Não é tão difícil imaginar um personagem que QUEIRA ser atingido, aliás, se ninguém se tocou, isso é uma das funções do Defender (apanhar até dizer chega). É claro que ele preferiria não levar o dano na maioria dos casos, mas, se ele chama o combate para si, ele está querendo apanhar (tá na chuva é pra se molhar, como se diz). Outro exemplo clássico do próprio D&D é o bárbaro que baixa a guarda conscientemente para lançar mão de um golpe devastador. E ele está ciente que vai sair dali com algumas cicatrizes.
Mas o mais interessante é reparar que PVs não representam, necessariamente, ferimentos. Aliás, para mim, o que mede ferimentos mesmo são seus pulsos de cura, seus PVs seria uma medida de disposição física para se defender, o que significa que, quando chegam a zero, você simplesmente não tem "fôlego" para se defender com destreza e leva um golpe certeiro, ainda que esteja com a maior parte dos pulsos de cura (o que vai te colocar ferido tão gravemente que você não terá alternativa senão ficar prostrado no chão esperando socorro).

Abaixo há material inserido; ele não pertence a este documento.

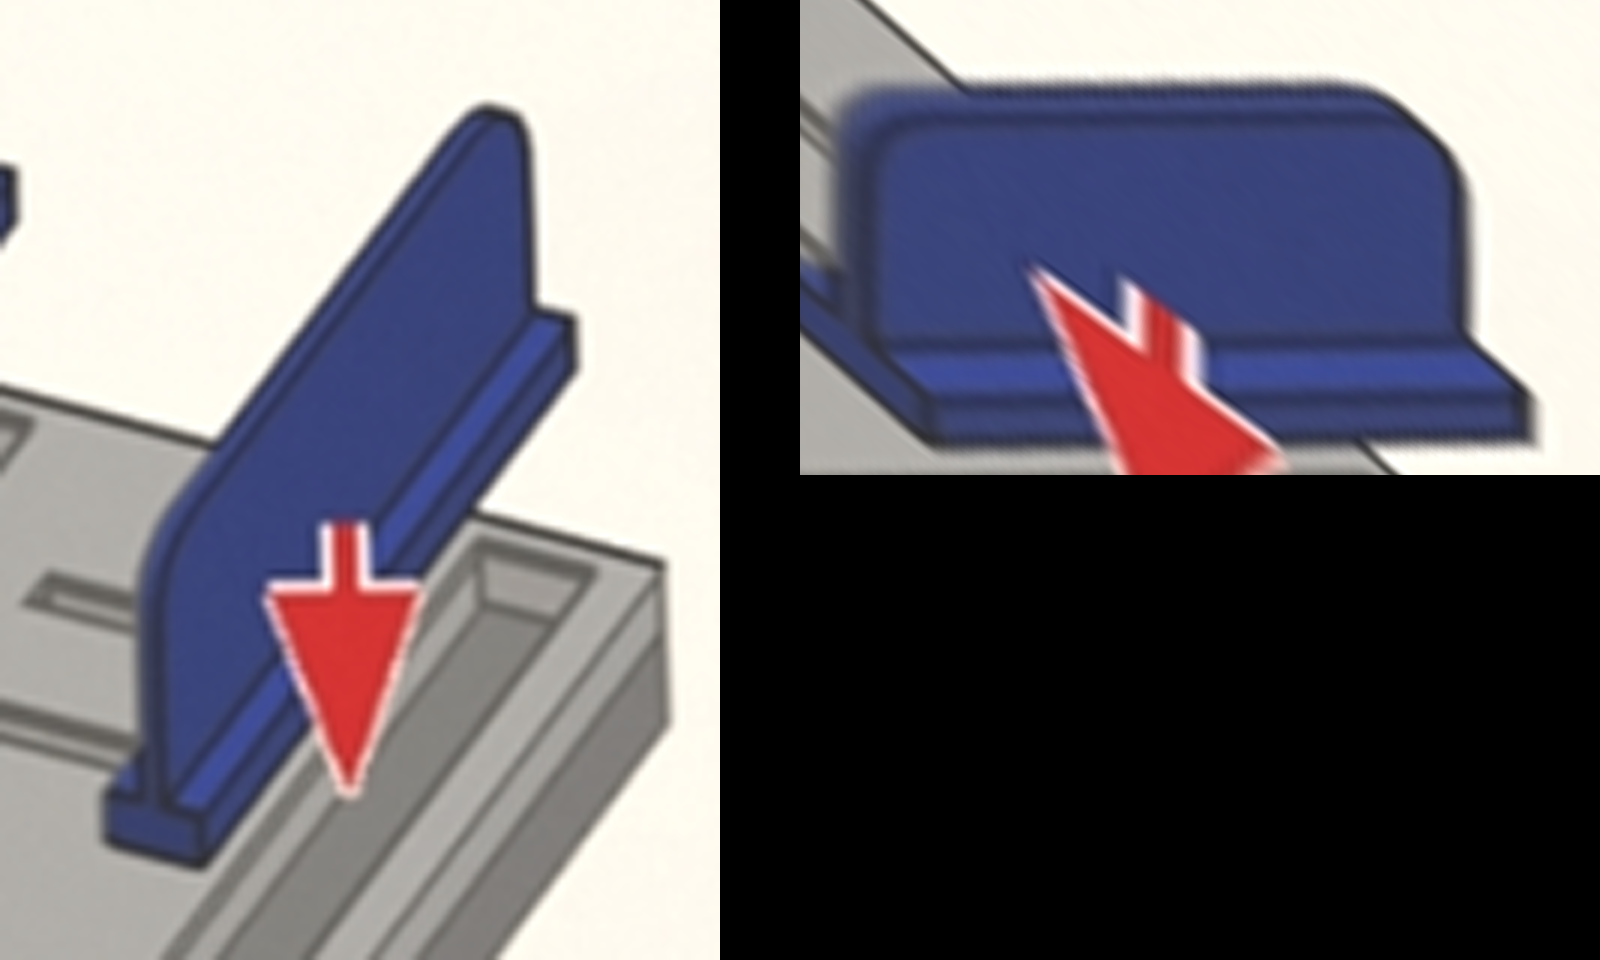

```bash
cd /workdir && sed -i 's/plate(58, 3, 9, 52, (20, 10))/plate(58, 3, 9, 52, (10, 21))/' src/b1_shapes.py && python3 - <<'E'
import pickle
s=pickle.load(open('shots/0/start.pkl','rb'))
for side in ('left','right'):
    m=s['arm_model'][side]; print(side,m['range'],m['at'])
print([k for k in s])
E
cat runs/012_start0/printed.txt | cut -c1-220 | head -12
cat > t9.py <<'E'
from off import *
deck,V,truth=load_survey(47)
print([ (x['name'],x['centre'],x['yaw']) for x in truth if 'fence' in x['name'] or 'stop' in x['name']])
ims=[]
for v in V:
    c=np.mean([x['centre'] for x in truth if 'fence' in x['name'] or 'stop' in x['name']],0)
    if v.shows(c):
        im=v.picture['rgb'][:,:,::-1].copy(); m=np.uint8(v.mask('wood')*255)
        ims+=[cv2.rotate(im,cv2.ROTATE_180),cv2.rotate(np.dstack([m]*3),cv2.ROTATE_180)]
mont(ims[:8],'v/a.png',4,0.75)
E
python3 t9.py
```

Então faz, para mim, todo o sentido decidir "ser atingido". Você não está abrindo os braços e dizendo "me mata", você só está "chamando o cara pro combate". E que seja para ativar um poder de reação (desde que seja no turno do inimigo), ninguém comete um, digamos, "ato heróico" desses se não for para fazer um heroísmo. Isso pode até ser interpretado por aqueles momentos de calor da batalha em que o herói ignora completamente os perigos de combate (recebendo o golpe, mas aparando-o apenas para não sofrer maiores ferimentos) para lançar mão de um golpe decisivo para o combate (no caso, o poder de reação) ou até um auto-sacrifício para proteger alguém (caso seja um poder defensivo), ou simplesmente ele só quer distrair (perceba que um Shun de Andrômeda da vida chama a atenção dos inimigos) enquanto os aliados "dão a volta" para uma vantagem específica.
Então, sob essa ótica de dano nos "pvs" não representam, necessariamente, ferimentos, mas desgaste físico, faz sentido conceder ao inimigo um sucesso automático (mas não crítico). A habilidade ou inabilidade do inimigo de atingir corretamente o golpe vai ser representada pela rolagem de dano (ele pode tirar 1 no dado, por exemplo).
Veja, seria como escolher voluntariamente falhar num teste. Defesas não são testes mas podem ser levadas como testes passivos. Se eu posso, voluntariamente, fechar os olhos e falhar (obviamente) em todos os testes passivos de percepção que envolva apenas a visão, por que eu não posso aceitar voluntariamente o desgaste fornecido por um golpe de um inimigo?